The annual Cannes Lions Festival of Creativity is good for more than sunburnt croissants and special parties. Since its inception, it has been the go-to place for marketers and advertisers to discuss industry issues and plan for the future—all in one jar.
But after two years of pandemic lockdowns, Russia’s invasion of Ukraine, an imminent economic downturn and other social uncertainties (Greenpeace blocked the croissant with a fire truck right outside the Palais yesterday morning in a bid to strengthen the advertising industry’s ties with fossil fuel companies). and a previous Cannes Lion winner took the stage to return the award she won working on campaigns for airlines and auto companies), marketers and advertisers at this year’s convention say they should. The more answers to the big questions, the greater the certainty expected among their peers.
“I love Cannes,” said Andrea Mallard, CMO of Pinterest. “But what I noticed is that there aren’t many brands that have a clear vision, which surprised me.”
It’s worth noting that the industry hasn’t had an opportunity to come together physically in the last two years in hopes of reaching an agreement in the near future. Much of that is back this year with machinations, pageantry and shallow talk.

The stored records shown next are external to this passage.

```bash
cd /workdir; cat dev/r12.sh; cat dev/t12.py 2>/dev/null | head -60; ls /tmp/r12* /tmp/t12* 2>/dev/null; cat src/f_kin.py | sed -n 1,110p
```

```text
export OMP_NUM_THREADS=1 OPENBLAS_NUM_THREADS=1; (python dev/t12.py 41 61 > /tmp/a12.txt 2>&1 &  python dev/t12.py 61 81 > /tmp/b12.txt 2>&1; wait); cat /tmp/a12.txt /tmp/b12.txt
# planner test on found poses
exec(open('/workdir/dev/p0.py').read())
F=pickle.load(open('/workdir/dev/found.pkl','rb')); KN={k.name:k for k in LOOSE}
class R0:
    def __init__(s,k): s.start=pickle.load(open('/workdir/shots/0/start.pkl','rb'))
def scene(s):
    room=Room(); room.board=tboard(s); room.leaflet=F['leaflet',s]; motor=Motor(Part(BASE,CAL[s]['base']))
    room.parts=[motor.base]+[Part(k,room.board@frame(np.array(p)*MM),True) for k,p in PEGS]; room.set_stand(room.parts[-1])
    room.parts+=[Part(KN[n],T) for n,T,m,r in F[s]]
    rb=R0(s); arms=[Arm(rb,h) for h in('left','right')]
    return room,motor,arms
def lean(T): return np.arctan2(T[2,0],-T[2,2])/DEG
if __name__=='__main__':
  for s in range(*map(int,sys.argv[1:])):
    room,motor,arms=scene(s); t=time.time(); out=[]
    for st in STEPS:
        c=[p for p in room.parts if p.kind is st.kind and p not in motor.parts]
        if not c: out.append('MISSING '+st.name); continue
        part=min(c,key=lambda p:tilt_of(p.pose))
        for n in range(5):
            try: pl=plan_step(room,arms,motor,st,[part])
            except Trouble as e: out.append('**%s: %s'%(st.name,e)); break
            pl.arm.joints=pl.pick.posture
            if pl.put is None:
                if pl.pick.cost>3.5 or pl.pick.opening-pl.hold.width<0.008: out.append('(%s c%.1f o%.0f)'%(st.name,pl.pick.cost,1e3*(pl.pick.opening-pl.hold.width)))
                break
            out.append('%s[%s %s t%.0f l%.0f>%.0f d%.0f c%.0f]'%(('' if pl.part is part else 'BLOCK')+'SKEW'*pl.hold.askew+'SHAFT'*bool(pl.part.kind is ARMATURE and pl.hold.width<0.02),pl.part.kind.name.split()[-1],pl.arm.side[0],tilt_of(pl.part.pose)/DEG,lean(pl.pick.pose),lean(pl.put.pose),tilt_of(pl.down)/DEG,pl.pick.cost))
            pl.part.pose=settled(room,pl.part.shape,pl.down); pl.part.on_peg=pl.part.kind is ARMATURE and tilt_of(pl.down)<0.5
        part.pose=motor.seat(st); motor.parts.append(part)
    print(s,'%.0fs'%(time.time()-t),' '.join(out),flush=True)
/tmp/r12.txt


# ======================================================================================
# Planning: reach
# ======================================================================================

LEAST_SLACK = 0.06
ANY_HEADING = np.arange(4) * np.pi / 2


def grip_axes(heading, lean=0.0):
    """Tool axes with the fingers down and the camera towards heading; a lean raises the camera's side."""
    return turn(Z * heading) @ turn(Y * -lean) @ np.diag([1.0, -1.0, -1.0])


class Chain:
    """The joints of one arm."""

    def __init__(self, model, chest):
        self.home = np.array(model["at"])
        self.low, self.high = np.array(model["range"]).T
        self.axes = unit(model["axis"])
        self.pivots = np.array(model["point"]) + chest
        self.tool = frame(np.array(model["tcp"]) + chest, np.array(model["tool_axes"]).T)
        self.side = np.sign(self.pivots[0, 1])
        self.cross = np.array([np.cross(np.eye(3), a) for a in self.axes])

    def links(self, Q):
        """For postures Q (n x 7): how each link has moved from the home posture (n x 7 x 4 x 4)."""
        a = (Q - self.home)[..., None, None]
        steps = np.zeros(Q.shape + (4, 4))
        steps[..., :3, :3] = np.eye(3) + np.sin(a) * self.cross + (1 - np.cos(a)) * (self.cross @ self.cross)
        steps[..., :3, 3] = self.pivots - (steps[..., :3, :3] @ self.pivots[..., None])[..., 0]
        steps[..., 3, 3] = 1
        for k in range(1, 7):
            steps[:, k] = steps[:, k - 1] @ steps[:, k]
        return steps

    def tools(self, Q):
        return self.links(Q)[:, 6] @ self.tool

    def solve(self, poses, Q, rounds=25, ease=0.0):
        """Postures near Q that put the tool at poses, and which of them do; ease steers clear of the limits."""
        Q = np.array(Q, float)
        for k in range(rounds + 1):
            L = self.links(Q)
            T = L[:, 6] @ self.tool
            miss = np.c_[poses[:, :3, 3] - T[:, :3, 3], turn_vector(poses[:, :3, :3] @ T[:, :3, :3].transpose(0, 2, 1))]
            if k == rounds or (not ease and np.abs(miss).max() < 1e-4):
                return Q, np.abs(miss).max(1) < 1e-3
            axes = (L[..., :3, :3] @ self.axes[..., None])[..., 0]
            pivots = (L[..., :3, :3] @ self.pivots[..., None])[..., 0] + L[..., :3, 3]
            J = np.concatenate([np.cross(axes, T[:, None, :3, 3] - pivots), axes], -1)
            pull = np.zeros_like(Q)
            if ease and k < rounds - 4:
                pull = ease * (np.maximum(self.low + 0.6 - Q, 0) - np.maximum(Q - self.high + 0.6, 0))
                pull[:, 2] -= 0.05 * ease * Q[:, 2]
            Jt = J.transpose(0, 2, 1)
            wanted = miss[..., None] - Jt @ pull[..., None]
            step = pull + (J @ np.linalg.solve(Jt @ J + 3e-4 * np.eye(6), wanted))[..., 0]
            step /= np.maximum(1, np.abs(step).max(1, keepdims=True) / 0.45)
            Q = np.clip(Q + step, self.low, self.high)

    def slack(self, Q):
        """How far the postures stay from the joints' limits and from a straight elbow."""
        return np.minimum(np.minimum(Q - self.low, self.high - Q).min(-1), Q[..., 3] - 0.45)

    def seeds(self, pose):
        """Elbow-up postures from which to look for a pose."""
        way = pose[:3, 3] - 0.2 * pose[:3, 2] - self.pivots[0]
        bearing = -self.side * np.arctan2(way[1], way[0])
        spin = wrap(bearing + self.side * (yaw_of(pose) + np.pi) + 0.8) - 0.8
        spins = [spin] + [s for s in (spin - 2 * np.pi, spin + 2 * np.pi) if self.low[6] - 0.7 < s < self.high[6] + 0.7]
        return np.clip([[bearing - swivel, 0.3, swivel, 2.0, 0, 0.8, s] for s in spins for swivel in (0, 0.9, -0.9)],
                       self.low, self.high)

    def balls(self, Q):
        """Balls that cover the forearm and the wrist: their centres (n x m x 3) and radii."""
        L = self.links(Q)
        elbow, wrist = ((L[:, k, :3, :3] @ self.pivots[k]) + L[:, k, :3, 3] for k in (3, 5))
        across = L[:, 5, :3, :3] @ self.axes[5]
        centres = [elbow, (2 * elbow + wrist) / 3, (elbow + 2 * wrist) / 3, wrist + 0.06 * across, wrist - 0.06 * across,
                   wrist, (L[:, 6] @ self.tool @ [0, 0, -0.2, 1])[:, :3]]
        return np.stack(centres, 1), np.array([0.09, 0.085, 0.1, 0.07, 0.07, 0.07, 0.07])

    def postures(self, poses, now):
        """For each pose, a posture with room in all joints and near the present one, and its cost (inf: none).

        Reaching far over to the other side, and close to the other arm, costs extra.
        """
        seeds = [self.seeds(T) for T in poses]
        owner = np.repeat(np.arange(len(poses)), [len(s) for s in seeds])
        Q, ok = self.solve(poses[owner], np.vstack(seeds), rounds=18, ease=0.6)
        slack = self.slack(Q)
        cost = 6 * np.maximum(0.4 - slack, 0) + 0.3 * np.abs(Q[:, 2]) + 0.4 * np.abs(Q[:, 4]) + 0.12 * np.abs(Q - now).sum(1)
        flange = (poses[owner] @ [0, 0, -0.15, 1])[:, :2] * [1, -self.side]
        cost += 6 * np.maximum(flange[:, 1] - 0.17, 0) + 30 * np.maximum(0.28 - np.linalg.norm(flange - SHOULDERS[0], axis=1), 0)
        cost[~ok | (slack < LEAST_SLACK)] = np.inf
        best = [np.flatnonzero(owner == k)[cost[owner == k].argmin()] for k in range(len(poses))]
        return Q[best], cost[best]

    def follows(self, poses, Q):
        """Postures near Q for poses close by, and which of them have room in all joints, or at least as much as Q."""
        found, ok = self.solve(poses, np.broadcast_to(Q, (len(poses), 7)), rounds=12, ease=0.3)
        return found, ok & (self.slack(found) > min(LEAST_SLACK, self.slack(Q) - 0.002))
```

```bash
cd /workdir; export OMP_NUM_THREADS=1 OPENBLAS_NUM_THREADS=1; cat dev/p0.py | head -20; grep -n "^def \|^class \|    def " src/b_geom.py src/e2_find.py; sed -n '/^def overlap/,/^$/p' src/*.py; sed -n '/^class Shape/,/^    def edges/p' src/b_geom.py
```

However, the core of the festival seems to be that marketers want more and are wondering if the hype is still worth it.
And after a four-day festival in the south of France, marketers say they may go home with more questions than answers this year. especially when no one seems to agree on what the metaverse is and isn’t, or how to monetize it; Economists are unsure when, if not when, the market will bottom; And the cookie write-off schedule is more difficult. That means the market is shrouded in uncertainty, but marketers still need solutions for everything from advertising measurements to customer data. To be fair, publishers appear to be in a similar position.
“We come back, there is also an issue, there are still some uncertainties. How are you looking forward to 2023?” asked Khurram Malik, Head of Advertising Business Marketing at Spotify. “It’s a sense of humility to see what your peers are thinking instead of coming at everyone and thinking all the answers are, I know what’s going to happen next year.”
Malik said he went to this year’s Cannes with more pragmatism and deliberately sparked many discussions with marketers about measurement as digital audio development continues to accelerate and access to data becomes more important.
But what’s been called sneaky detox, Mallard says, may actually be toothless. “People spent money. people have great things. Fancy people come to people to do fancy things. I don’t want to be so critical. But I want us to talk,” she said.
It’s not that there aren’t any talks going on. At the Palace and on the Beaches, this year’s hot topics touched on things like sustainability, Web 3, brand purpose and diversity. But these conversations, which tend to be superficial, come at a time when marketers have had to break their playbooks and start over. The work of recent years has made the superficiality of the conversation all the more obvious and trivial.
For an industry that doesn’t have much humility, Cannes has been a lot more humble this year, having for the past two years been telling marketers what they know — or assuring themselves they know — much humbler, Lenny Stern, co- Founder of the advertising agency SS+K and Co-President of the US advertising agency M&C Saatchi. “People are like, I’m not sure. I thought I’d put all the chips here [now] I have to distribute it,” he said.
Marketers say that these last few festivals, with all the talk and initiatives that have taken place about the Metaverse, have increased doubts about the virtual world. And this is in addition to exploring new ways to use data in light of privacy initiatives, ranging from diversifying media spending to keeping pace with rapidly changing consumer habits.
“People are scared because it’s vague and people don’t know yet. But that’s exactly when you should speak up,” said Mallard of Pinterest. “What are the dangers for brands, creators [and] We are all excited to learn more about humanity through some of these technologies. Less spectacle and more substance from people. ,
Still, it’s worth noting for some in the industry that ten years ago there weren’t any talks about the future of technology, things like DE&I and channel diversification. “People focus on that. Now the question is, are we making progress?” Stern said.
As this year’s event wraps up, Spotify scraps its stage, attendees pack up for flights home and the rain cools the croissant, it looks like eyes are already on Cannes 2023, where the industry is expecting less talk and more action can.